JAKARTA - Muhammadiyah telah menetapkan 1 Ramadan jatuh pada 2 April, sedangkan pemerintah dan Nahdlatul Ulama (NU) sangat mungkin mengawali puasa pada 3 April.
Dirjen Bina Masyarakat (Bimas) Islam Kementerian Agama Kamaruddin Amin mengimbau umat Islam saling menghargai bila awal Ramadan 1443 Hijriah tahun ini tak serentak antara pemerintah dan Muhammadiyah.
Hal itu ia sampaikan merespons prediksi dari Badan Riset Nasional (BRIN) yang mengatakan 1 Ramadan 1443 H dari pemerintah akan berbeda dengan Muhammadiyah.
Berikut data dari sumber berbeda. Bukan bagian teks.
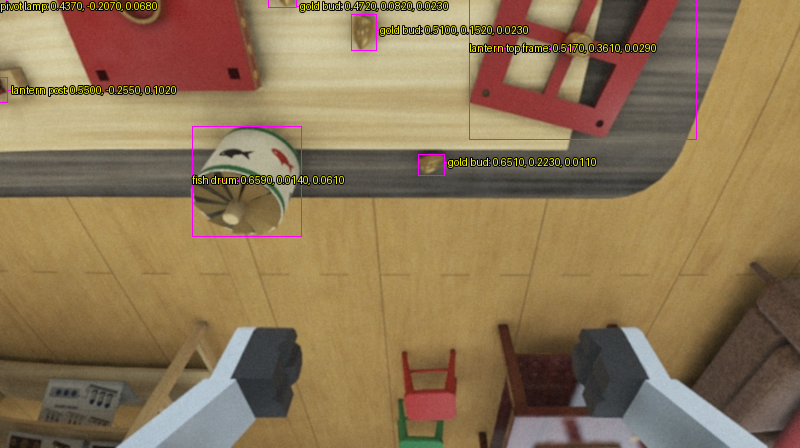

”Kalaupun terjadi perbedaan, kita berharap kita tetap bisa saling memahami dan menghargai,” kata Kamaruddin.
Kamaruddin tidak menampik perbedaan awal Ramadan bisa terjadi. Namun, ia tak mau berspekulasi lebih lanjut terkait hal tersebut.
Sebab, Kemenag harus menunggu sidang isbat penentuan awal Ramadan 1443 yang digelar pada 1 April 2022.
Awal puasa Ramadan 1443 H diperkirakan tidak serentak. Potensi perbedaan seperti itu diprediksi juga terjadi pada penetapan Hari Raya Idul Fitri dan Idul Adha.
Potensi perbedaan awal Ramadan, 1 Syawal, dan Idul Adha tersebut disampaikan Guru Besar Astronomi Badan Riset dan Inovasi Nasional (BRIN) Thomas Djamaluddin dalam webinar yang diadakan Majelis Pemuda Islam Indonesia (MPII) dan LPBKI MUI di Jakarta.
’’Dengan wujudul hilal 1 April itu sudah wujud,’’ katanya, Senin (28/3).
Dengan demikian, ormas keagamaan yang menggunakan acuan wujudul hilal bakal mulai berpuasa 2 April.
Sementara itu, bagi ormas keagamaan yang menggunakan rukyat, pada 1 April hilal belum bisa dirukyat atau diamati. Karena itu, 1 Ramadan 1443 H jatuh pada 3 April.
’’Secara rukyat, tidak mungkin terjadi rukyat (pada 1 April) sehingga awal Ramadan ini akan terjadi perbedaan,’’ jelas mantan kepala Lembaga Penerbangan dan Antariksa Nasional (Lapan) itu.